Die Aussprache wird mit dem Beitrag der SPD-Fraktion eröffnet. Derr Abgeordnete Baer hat das Wort.

Frau Präsidentin! Meine Damen und Herren! Zunächst hatte ich nach den zum Teil überraschend kämpferischen Reden heute Morgen zum Thema „Soziale Gerechtigkeit und Arbeitnehmerrechte“ den Eindruck gewonnen, dass es überhaupt nicht mehr notwendig sei, zu diesem Antrag heute zu sprechen. Ich möchte es trotzdem tun.

Ihnen liegt der Antrag der Koalitionsfraktionen vor, den wir mit dem Titel „Arbeitslosenversicherung als primäre Sicherung für Arbeitslose stärken“ überschrieben haben. Hintergrund ist folgender: Wir haben derzeit einen relativ robusten Arbeitsmarkt. So waren im Land Brandenburg im Januar noch 11,3 % Menschen ohne Arbeit. Das ist, wie wir alle wissen, immer noch zu viel. Aber in der Tendenz und im Vergleich zu den Vorjahreswerten ist dies eine Quote, die uns signalisiert, dass durchaus eine positive Entwicklung zu verzeichnen ist.

Dass der Arbeitsmarkt so stabil ist, verdanken wir aber nicht nur der Wirtschaft, den Unternehmen und dem Handwerk, son

dern leider auch einer zunehmenden Zahl von Arbeitnehmern, die sich in prekären Arbeitsverhältnissen befinden und sich von einem befristeten Vertrag zum nächsten hangeln. Die Befristung der Verträge ist - entgegen häufig zitierten Meinungen nur in den seltensten Fällen eigener Wunsch der Arbeitnehmerinnen und Arbeitnehmer. So sind bundesweit derzeit fast 3 Millionen Arbeitnehmer in befristeten Arbeitsverhältnissen tätig.
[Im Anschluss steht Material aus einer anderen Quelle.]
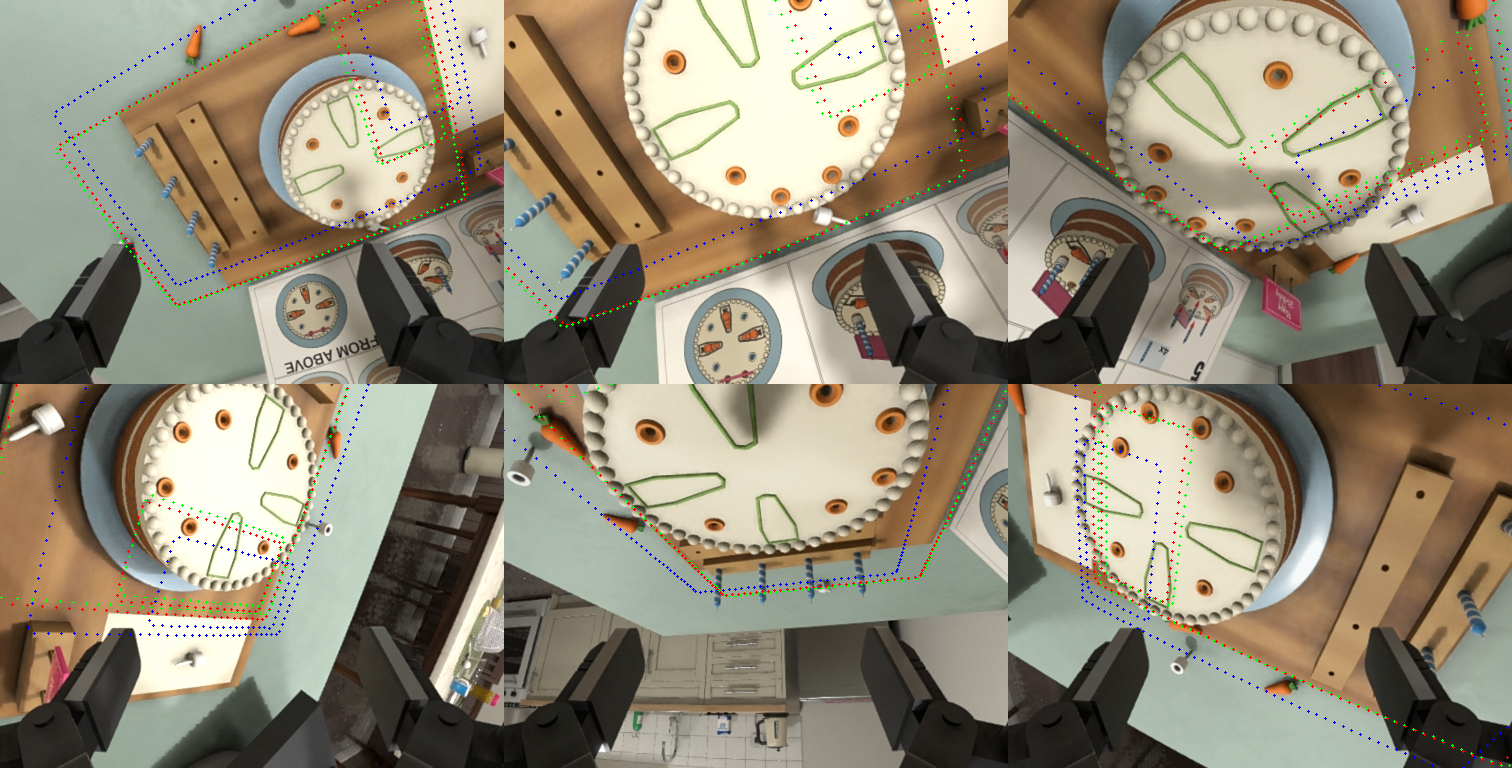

Das sind etwa 8,9 % aller Beschäftigungsverhältnisse.

(Zuruf von der SPD: Oh!)

Nach den Angaben der Bundesagentur für Arbeit ist der Anteil der Befristungen bei Neueinstellungen in den letzten Jahren von 32 auf mittlerweile 47 % gestiegen. Im März 2010 waren im Bereich der öffentlichen und privaten Dienstleistungen 21,2 % der Beschäftigungsverhältnisse befristet. Das ist inzwischen jeder vierte Arbeitsplatz.